I might have a slightly different view on this. I believe in fact that the HD800 is, still to this day, one of the most tonally neutral and transparent headphones around. At least among the ones I've tried (which are the vast majority of the high-end headphones of the last 6/7 years). I find that these characters, tonal neutrality and transparency, make it for a relatively easy headphone to fine-tune, should you not totally get along with the way it sounds. I'm all for analytical sound and, as such, have always enjoyed the way it is, even combined with other relatively "dry" gear (e.g. DAVE, XI Audio Formula S, etc.). But over time I've also had the chance to test it in combo to a range of other sources and found fairly easy to, for example, lose a tad of the hyper-detail in the highs, in order to make mids and low frequencies reacher and smoother. Try to combine an HD800 with a Violectric V281 for example or a Viva or, as in my main current setup, a Riviera AIC-10 (with the right triode valve - e.g. most of the Mullards).

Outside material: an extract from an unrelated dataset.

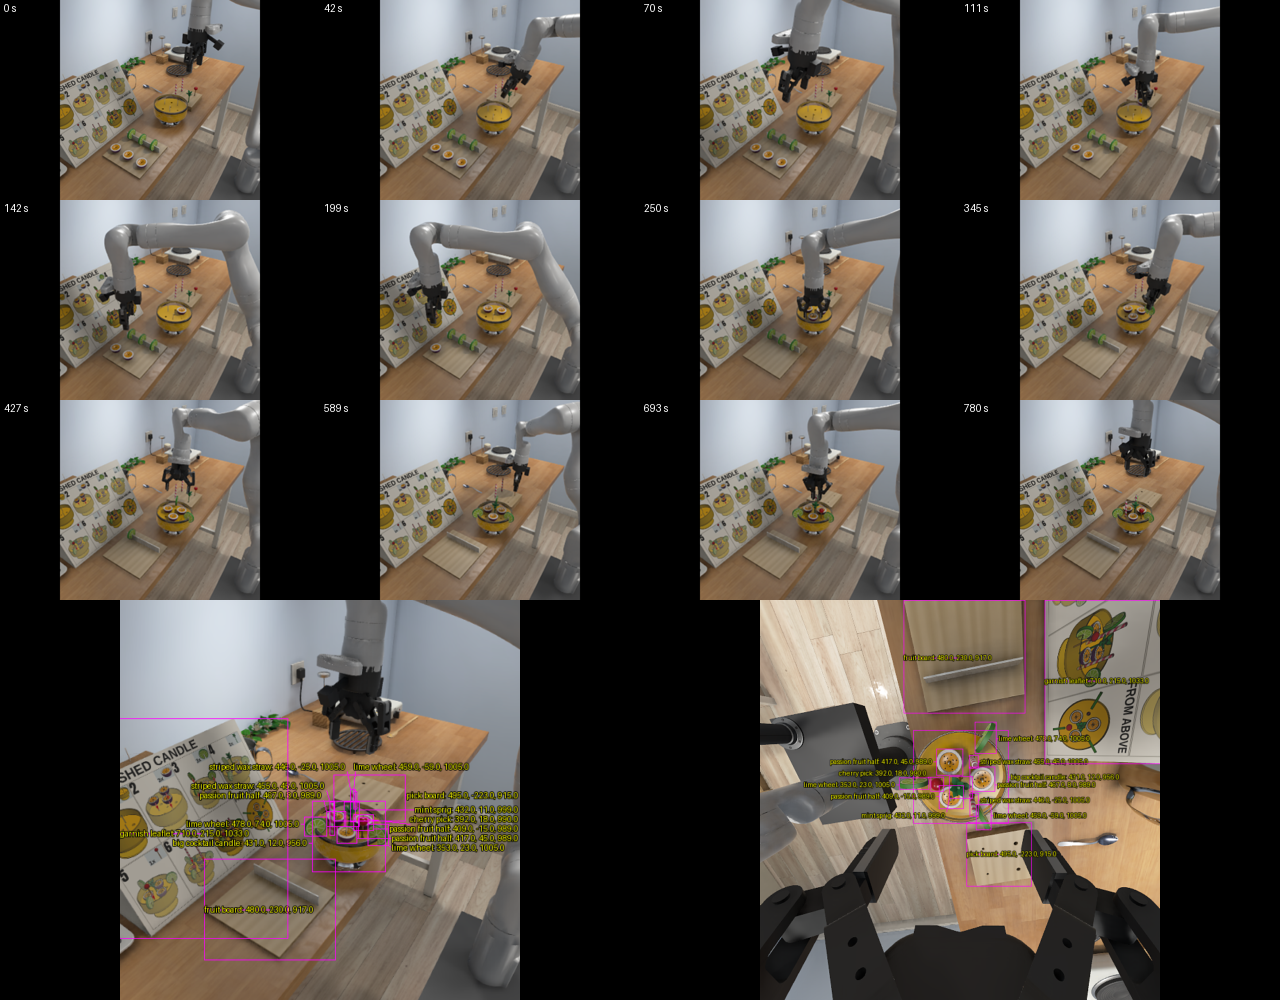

In my experience, the only aspects of the HD800 which are difficult, virtually impossible, to correct are its total lack of any "visceral" bass reproduction, which actually affects most of the high-end headphones (with possibly the only exception being the Abyss 1266). Or the sometimes unnatural representation of the soundstage (while the hyper extended stage of the HD800 goes well with, for example, classical music, it doesn't necessarily fit equally well the most intimate jazz music - where the stage, in real life, is typically only a few meters long and not the tenth meters which an actual philharmonic orchestra takes..).